After a first experience of Gyu Kaku in New York City, and subsequently a second taste of the grilled beef in the heart of Tokyo, I’m pleased to finally have stepped into Gyu Kaku in Singapore! The restaurant is revamping its menu, keeping old favourites while improving on its meat selection. New, and standardised throughout all Gyu Kaku outlets in Singapore, the restaurant chain will be offering Kuroge Wagyu beef imported directly from Kagoshima, Japan. The best part? The new menu is targeting guests with a new philosophy of “good food at reasonable prices”. This was one of the reasons why I initially did not try Singapore’s Gyu Kaku. However, with the King! Japanese Prime Kagoshima Wagyu going at $41++ for 120 grams, and even the house specialty ice cream at $3.90++, this was a new Gyu Kaku that certainly perked my interest. The only gripe I had was the ventilation that stayed true to its Japanese outlet’s nature – being hot and smoky once the charcoal fire gets going.
Whet up the appetite with some home made Kimuchi. Robust, and slightly pepperish hot, this was a delectable way to start the meal and best paired with some draught Asahi beer.
I started off with a serving of the Japanese Prime Wagyu from Kagoshima. Graded A3, a striploin cut at 80g for $35, this was best quickly seared 70% cooked on one side and 30% cooked on the other. It was served with a selection of sauces and dips for that extra dimension in flavour. However, I preferred natural and freshly roasted off the charcoal fire. It’s important to note that Gyu Kaku advocates charcoal fire to retain the flavour of the meat through consistent and equal cooking.
My next serving of the King!
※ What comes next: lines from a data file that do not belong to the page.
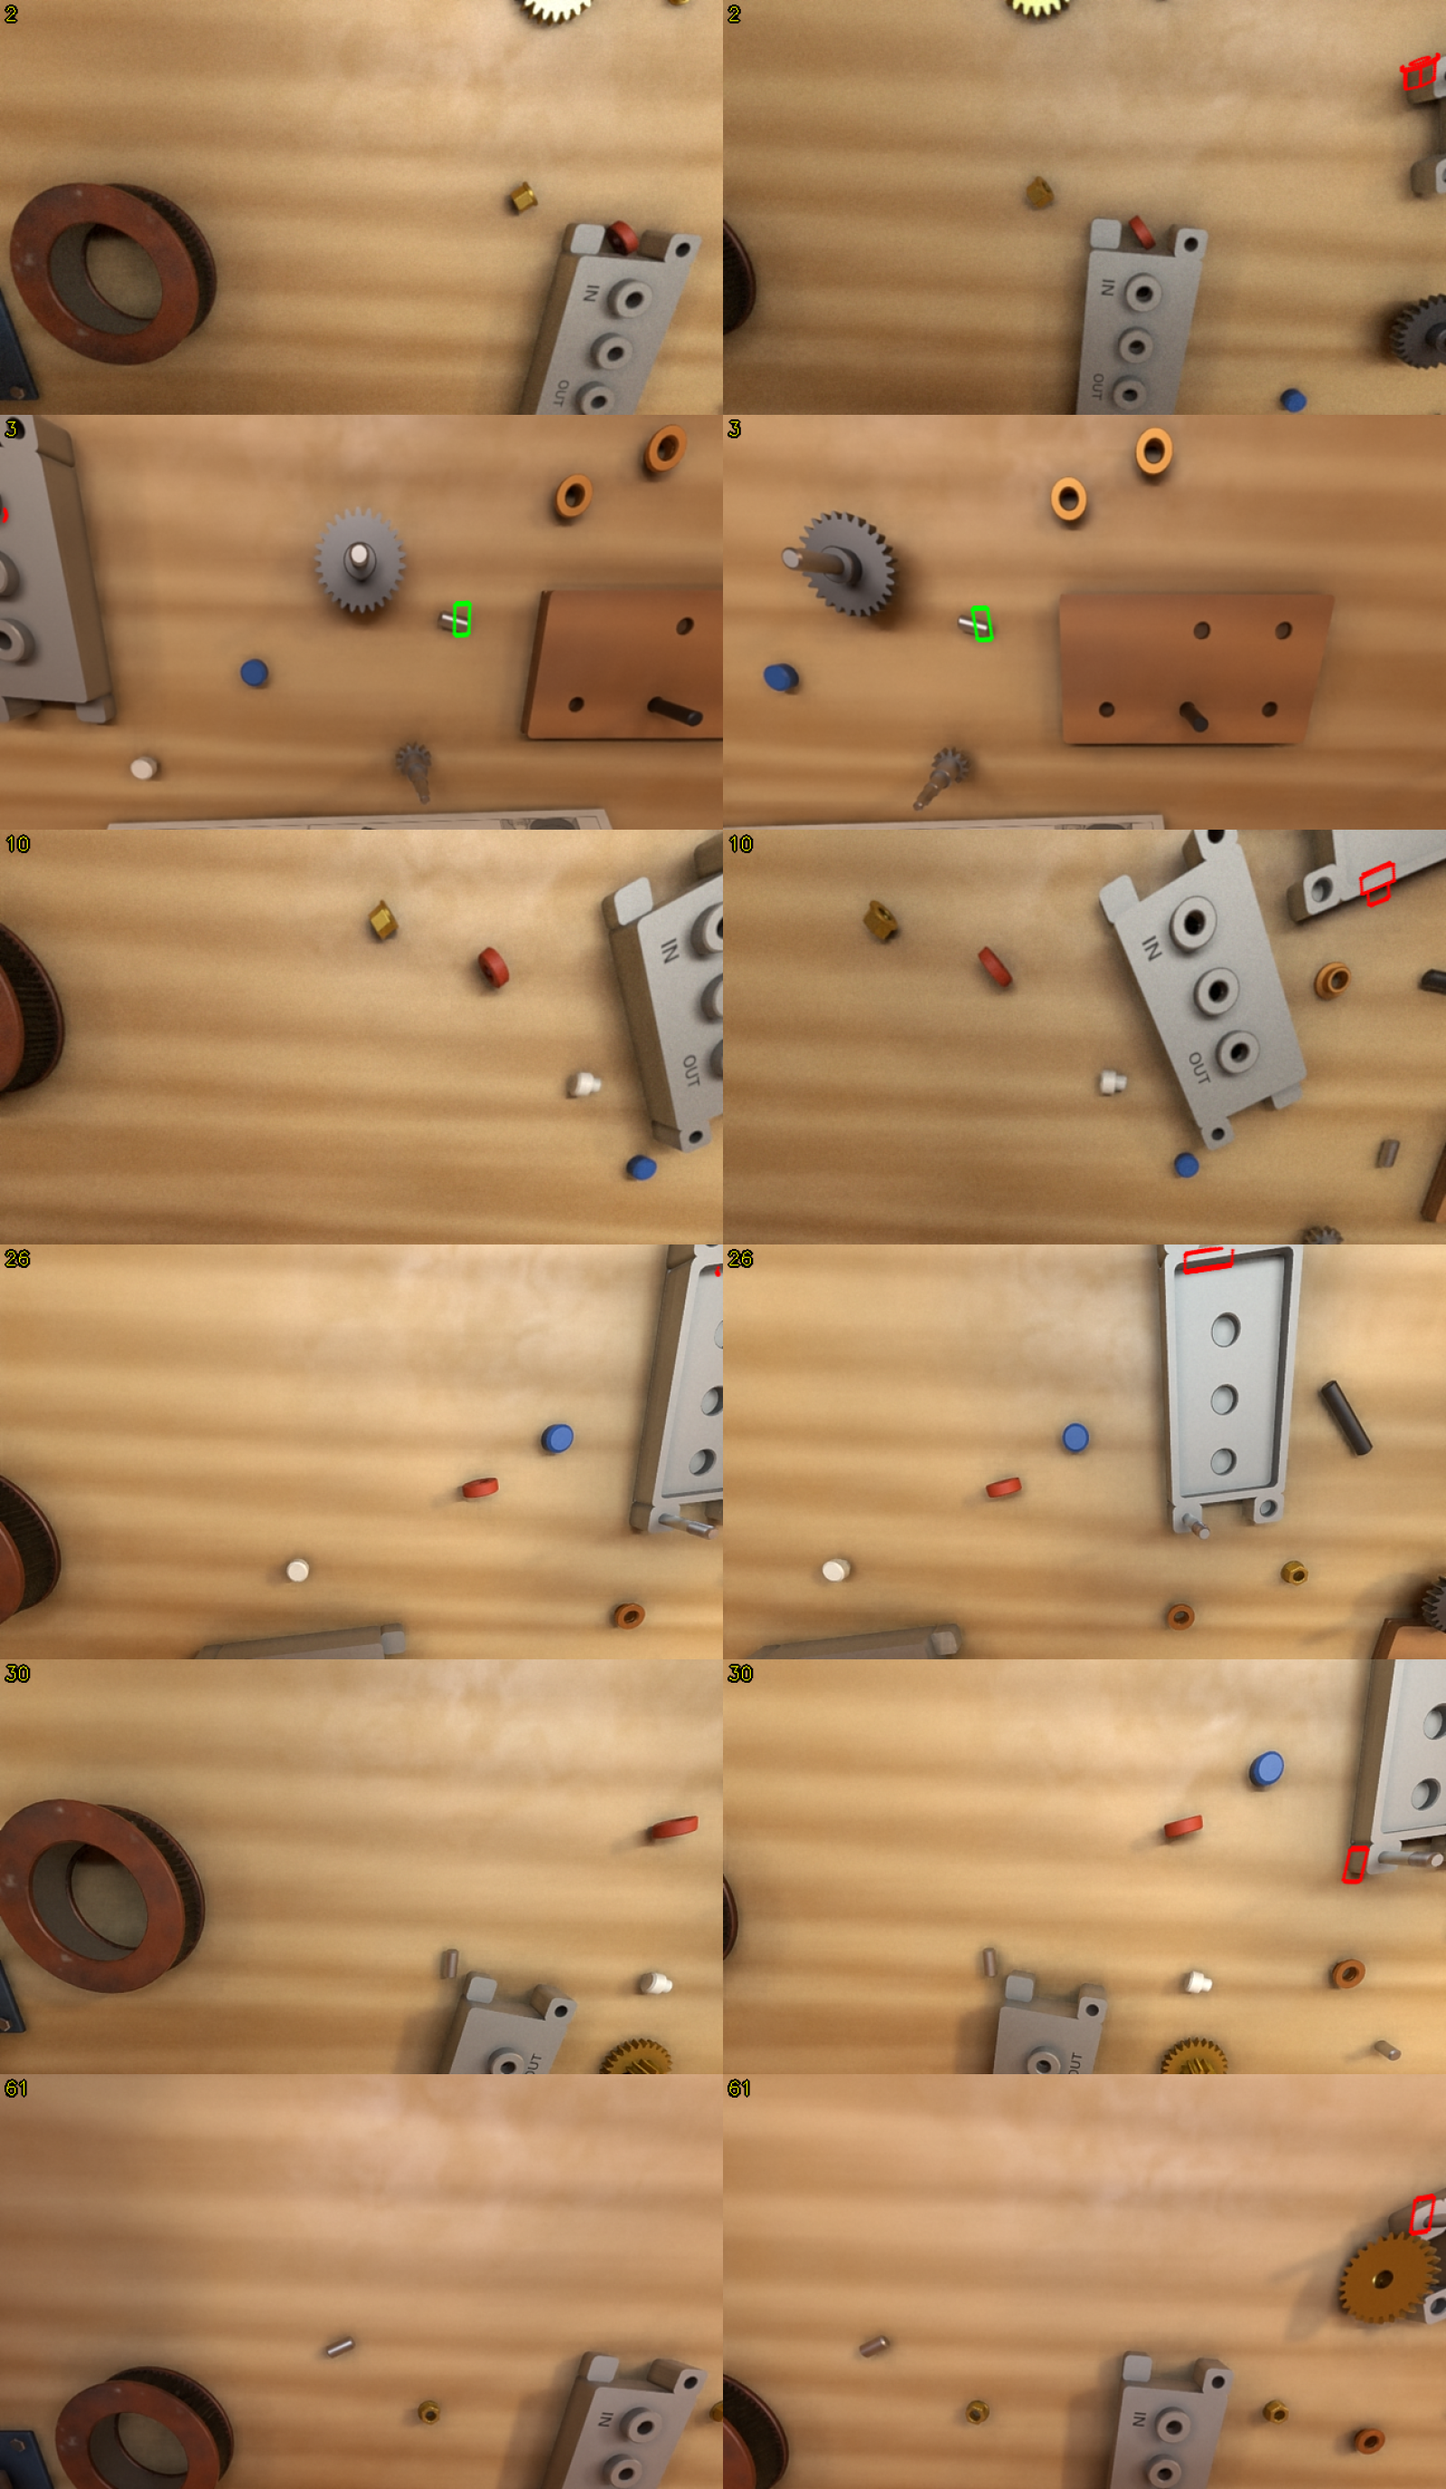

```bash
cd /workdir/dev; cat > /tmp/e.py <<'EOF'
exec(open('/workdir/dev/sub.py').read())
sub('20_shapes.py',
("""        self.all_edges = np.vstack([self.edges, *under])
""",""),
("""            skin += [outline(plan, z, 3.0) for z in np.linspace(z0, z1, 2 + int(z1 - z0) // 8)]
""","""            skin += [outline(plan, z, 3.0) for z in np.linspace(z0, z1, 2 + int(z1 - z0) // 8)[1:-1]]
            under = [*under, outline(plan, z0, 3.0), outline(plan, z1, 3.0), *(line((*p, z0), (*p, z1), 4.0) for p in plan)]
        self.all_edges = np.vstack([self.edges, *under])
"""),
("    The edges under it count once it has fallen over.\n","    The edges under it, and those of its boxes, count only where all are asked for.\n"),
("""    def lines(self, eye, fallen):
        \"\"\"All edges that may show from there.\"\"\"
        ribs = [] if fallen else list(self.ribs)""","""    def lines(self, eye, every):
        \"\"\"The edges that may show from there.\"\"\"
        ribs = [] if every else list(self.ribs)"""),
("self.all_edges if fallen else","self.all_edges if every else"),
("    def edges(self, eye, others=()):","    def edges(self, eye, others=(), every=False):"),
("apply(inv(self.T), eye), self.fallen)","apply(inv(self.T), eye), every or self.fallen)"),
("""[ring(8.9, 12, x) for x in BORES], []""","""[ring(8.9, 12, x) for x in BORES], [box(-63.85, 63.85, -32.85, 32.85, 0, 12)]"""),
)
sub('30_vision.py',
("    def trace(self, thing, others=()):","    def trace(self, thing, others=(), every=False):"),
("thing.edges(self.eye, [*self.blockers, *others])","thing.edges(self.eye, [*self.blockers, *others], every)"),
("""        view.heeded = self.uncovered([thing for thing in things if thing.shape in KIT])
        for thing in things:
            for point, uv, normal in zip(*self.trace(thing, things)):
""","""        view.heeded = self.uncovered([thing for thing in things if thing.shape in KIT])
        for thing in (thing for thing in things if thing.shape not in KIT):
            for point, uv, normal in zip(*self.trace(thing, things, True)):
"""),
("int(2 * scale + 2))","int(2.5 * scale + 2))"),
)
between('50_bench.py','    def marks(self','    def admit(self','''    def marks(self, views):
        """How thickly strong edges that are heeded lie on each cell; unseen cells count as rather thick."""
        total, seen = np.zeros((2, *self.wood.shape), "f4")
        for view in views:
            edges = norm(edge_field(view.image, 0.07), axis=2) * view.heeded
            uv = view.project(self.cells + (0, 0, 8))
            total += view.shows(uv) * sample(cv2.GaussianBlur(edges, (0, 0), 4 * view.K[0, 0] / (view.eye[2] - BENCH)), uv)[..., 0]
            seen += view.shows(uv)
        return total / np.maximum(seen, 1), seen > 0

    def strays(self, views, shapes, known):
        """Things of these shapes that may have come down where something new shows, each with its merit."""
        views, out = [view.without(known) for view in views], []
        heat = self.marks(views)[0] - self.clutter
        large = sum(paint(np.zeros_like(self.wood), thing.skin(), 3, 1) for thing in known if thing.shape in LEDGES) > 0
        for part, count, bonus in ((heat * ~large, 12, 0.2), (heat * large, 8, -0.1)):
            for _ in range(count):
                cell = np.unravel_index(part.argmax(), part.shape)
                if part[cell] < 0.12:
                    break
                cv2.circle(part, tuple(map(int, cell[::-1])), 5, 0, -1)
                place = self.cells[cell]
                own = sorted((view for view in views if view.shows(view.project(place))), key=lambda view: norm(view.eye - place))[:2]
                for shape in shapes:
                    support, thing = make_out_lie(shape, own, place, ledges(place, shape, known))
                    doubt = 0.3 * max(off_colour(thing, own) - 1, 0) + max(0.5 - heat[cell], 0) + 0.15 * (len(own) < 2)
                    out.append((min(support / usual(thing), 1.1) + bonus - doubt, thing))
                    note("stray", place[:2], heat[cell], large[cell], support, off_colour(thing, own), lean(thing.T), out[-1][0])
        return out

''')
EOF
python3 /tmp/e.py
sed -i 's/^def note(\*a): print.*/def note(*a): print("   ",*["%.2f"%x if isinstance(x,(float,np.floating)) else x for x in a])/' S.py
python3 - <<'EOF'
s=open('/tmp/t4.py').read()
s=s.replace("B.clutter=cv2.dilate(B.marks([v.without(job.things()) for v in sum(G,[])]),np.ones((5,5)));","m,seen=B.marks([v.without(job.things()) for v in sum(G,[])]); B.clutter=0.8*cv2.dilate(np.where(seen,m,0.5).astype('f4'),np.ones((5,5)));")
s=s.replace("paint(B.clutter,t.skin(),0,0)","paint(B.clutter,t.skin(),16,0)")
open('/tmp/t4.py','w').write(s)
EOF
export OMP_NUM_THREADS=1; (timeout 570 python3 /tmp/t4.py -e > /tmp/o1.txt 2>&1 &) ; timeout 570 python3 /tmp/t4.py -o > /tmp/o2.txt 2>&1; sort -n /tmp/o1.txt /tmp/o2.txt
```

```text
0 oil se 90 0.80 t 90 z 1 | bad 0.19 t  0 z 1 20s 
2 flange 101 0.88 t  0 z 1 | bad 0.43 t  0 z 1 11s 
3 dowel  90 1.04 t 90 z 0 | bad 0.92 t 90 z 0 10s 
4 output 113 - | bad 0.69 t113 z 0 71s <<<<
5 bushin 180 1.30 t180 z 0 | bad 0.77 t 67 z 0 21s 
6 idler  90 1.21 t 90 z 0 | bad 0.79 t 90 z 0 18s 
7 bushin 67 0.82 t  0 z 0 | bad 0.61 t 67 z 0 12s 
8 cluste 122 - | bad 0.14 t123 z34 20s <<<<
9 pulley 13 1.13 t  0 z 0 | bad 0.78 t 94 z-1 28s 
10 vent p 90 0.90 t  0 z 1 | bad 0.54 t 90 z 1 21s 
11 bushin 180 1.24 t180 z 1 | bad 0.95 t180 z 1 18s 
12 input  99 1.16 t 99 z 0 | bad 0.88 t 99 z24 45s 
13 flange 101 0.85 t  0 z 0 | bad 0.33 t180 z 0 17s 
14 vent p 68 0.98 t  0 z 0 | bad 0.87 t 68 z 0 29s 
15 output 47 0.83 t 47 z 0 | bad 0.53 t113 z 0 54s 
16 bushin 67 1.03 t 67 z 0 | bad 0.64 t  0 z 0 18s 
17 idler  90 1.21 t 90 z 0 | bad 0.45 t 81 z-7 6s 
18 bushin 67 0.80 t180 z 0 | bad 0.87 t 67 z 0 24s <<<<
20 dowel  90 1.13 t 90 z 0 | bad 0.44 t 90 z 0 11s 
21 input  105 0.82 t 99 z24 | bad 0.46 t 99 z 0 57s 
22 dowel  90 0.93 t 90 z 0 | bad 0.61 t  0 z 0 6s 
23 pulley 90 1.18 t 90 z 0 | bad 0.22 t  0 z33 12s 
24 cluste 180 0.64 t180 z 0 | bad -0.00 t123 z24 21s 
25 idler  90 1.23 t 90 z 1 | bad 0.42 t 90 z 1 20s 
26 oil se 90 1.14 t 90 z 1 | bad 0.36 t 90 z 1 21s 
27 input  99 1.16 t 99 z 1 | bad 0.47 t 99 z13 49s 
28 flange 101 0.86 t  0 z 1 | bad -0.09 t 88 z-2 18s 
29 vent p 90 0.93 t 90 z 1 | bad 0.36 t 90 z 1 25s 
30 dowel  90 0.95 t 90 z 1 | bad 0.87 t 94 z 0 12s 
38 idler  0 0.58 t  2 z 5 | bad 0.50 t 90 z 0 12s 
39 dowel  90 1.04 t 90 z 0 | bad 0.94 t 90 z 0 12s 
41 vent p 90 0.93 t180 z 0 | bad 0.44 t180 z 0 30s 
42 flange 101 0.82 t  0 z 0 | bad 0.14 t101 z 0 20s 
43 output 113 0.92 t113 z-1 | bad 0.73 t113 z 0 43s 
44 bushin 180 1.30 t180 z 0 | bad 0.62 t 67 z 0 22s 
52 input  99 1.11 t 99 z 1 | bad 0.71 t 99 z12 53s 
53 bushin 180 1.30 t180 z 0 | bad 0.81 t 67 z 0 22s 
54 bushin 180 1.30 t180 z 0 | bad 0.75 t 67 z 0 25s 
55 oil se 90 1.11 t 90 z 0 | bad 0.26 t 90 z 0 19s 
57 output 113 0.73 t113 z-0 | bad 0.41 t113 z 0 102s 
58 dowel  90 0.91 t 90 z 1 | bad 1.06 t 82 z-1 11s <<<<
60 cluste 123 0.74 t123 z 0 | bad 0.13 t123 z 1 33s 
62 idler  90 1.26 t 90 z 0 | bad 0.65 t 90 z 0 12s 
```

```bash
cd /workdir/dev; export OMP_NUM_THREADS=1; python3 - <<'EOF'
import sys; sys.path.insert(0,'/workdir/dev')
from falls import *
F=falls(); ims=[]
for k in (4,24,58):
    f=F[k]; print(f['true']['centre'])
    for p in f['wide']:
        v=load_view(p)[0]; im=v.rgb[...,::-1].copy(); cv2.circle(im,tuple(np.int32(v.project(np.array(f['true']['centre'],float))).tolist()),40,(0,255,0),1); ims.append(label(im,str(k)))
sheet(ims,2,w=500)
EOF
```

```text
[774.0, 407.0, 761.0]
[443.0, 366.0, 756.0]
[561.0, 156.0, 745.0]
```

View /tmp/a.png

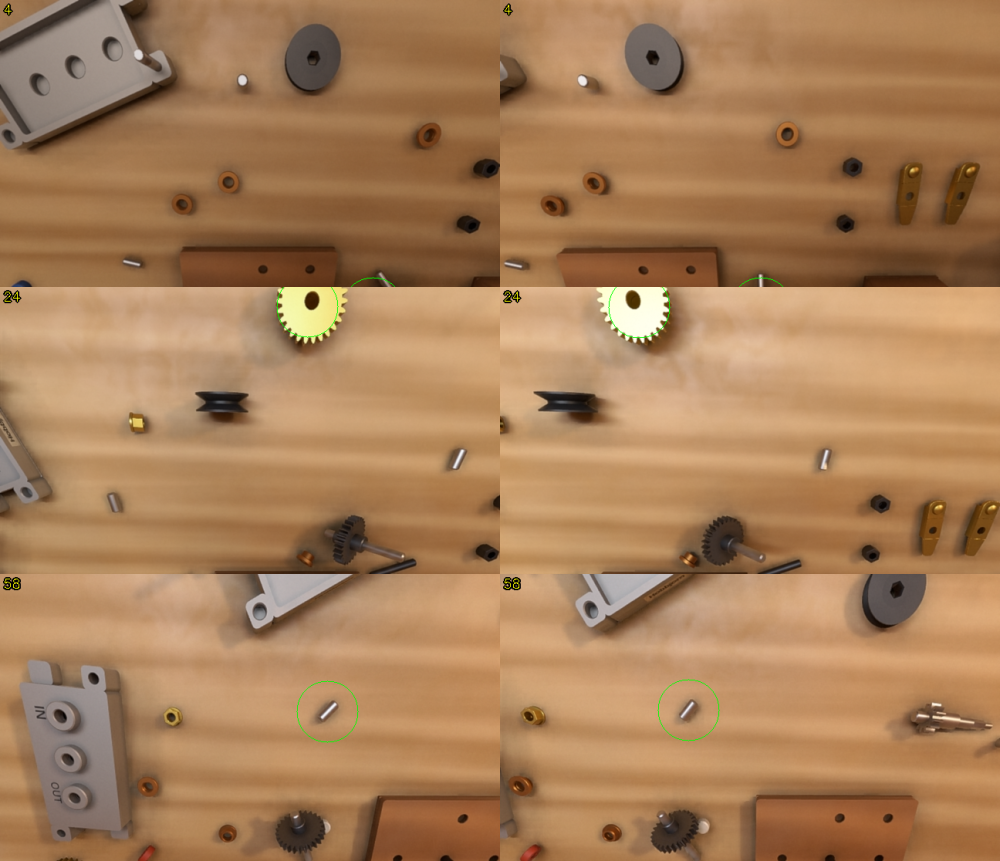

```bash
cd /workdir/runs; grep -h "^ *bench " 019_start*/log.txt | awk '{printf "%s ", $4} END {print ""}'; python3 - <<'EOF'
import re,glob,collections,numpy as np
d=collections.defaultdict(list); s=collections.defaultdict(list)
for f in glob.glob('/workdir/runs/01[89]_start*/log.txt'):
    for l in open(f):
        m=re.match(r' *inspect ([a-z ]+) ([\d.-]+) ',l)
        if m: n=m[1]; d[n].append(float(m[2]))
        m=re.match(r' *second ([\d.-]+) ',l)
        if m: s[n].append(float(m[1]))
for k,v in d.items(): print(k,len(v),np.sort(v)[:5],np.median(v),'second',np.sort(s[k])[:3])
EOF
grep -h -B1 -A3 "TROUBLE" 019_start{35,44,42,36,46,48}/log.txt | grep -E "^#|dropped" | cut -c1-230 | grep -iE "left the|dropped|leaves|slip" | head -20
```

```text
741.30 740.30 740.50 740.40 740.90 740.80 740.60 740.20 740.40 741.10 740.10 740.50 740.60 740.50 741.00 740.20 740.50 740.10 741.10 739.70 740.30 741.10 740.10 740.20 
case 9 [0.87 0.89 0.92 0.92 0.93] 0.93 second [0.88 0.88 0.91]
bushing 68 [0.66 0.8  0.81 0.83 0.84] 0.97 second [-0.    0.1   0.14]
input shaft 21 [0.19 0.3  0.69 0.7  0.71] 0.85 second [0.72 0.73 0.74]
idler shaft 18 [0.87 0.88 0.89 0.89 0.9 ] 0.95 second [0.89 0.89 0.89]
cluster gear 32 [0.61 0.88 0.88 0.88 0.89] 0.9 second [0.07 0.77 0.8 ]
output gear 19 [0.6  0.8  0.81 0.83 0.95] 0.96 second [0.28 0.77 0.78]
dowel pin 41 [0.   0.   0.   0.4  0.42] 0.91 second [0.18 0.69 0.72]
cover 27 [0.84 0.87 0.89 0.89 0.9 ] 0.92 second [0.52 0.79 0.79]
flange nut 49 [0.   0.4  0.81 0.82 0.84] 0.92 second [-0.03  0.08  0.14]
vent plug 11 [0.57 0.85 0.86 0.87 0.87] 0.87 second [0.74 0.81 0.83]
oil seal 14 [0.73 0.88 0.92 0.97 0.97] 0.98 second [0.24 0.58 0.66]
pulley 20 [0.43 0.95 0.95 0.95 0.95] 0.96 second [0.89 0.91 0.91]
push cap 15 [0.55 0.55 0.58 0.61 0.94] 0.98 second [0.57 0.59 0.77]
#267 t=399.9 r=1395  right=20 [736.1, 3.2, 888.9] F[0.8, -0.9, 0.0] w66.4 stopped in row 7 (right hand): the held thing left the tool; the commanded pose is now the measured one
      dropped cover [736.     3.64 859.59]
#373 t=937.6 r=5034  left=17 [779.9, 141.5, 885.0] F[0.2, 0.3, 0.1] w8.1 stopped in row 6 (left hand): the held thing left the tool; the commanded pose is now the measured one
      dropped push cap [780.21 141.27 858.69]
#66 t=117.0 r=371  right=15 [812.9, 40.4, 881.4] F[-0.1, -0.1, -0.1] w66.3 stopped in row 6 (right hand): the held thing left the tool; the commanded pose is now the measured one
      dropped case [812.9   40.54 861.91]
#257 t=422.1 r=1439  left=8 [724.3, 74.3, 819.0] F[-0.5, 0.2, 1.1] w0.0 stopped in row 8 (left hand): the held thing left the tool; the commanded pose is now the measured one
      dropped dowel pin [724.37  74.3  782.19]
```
Japanese Prime Wagyu was a Grade A3 striploin at 120g for $41++. It is a bigger cut of meat from a slightly different part of the cow, yet it is nicely marbled with a good evenness of fat that goes nicely on the grill.
The meat is best enjoyed with either wasabi or salt, forgoing the stronger and more intensely flavoured sauces. Personally, I thought the option of salt or wasabi were both excellent choices. The wasabi added a mild heat and peppery flavour to the meat, opening up the palate to savour its goodness. On the other hand, the sprinkle of salt was a natural for charcoal grilled beef. It accentuates the flavour, cuts the buttery fat, and yet delivering a holistic experience that deserves a second bite.
The Fire! Karubi with Garlic Chili Oil is a departure from the fattier Japanese wagyu. However, this serving of Australian wagyu beef brisket is served up at $7++ and alongside a portion of garlic chili oil. It was good, and definitely worth the price.
The King! Harami ($10++) is a portion of regular Australian beef sideskirt. It was slightly chewy and nicely flavoured with its marinade.
I have to give a thumbs up to the Shrimps in Garlic Butter ($5++) for its simplicity. It is hard to go wrong with good shrimps, some quality butter and a hot charcoal grill. The best part, it comes almost cooked and ready to be enjoyed.
Mushroom lovers will also appreciate the Assorted Mushroom Foil with Butter ($8++). Oyster, enoki and shitake mushrooms are served marinated with butter and sake, and then lovingly sealed in an aluminum packed for grilling. As the mushrooms cook in its own juices, and slowly steamed/broiled/grilled to perfection, the first waft of flavour is almost impeccably mouthwatering as the foil is unraveled.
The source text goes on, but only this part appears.